Дядя Витя и в самом деле испугался и принялся путано уверять ее, что заказчики никак не пострадают, что он им всем сообщил о своем намерении уйти в отпуск и они не возражали.

— Все заказы я выполнил, деньги за них получил, вот и отдыхаю, — пояснил он нам.

— А какой был последний заказ перед тем, как вы ушли в отпуск? — вплотную подобралась к самому главному Мариша, но в этот знаменательный момент, который мог все объяснить или еще больше запутать, на пороге возник Володька, а в руках у него были две пол-литровые бутылки какой-то коричневатой жидкости, конкурировать с которыми Мариша не могла.

Все внимание нашего хозяина отныне было посвящено тому, как почетней устроить вновь прибывших к столу. Мы сами не заметили, как оказались снаряженными за зеленью в садик к Володьке. Дядя Витя не врал — дача у него была исключительно для отдыха. Никакая растительность у него на участке бы не выжила. Исключение составляли несколько грядок с какой-то зеленью и десяток яблонь. Впрочем, и те и другие выглядели одинаково неухоженно, хотя помирать вроде не собирались.
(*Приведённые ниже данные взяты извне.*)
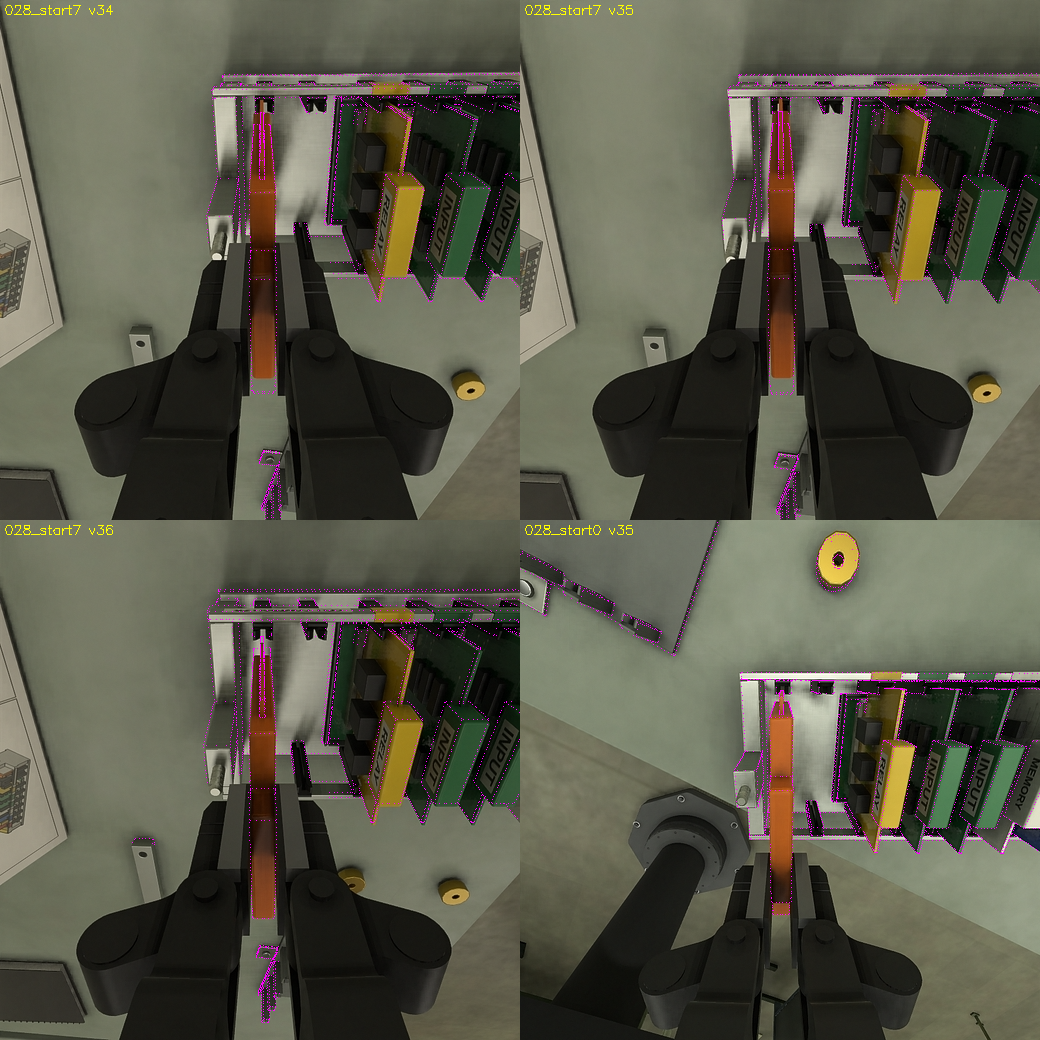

— С этими растениями всегда так: чем меньше с ними возишься, тем лучше они себя чувствуют, — мельком заметила Мариша и тут же переключилась на более волнующую нас тему. — Как нам его на разговор о Мишке вывести-то? Завтра, когда он протрезвеет, может быть поздно. Мишка наверняка велел ему держать язык за зубами, если это было что-то связанное с брильянтами, а если не связанное, то на фига оно нам?

— А как могут брильянты быть связаны с дядей Витей? — наивно спросила я. — Неужели ты думаешь, что это он на них…

— Да ты что! — махнула рукой Мариша, в руке у нее была зажата выдернутая редиска, и вся земля полетела мне прямо в лицо.

— Потише ты! — возмутилась я. — Почему бы нашему дяде Вите и не продать пару камешков, если Мишка оставил их ему?

— Потому что он художник, — с примерным видом срывая лук и укроп, пояснила мне Мариша, — а у художников богатая фантазия. Думаешь, если бы у него было столько денег, он бы сидел в этой дыре?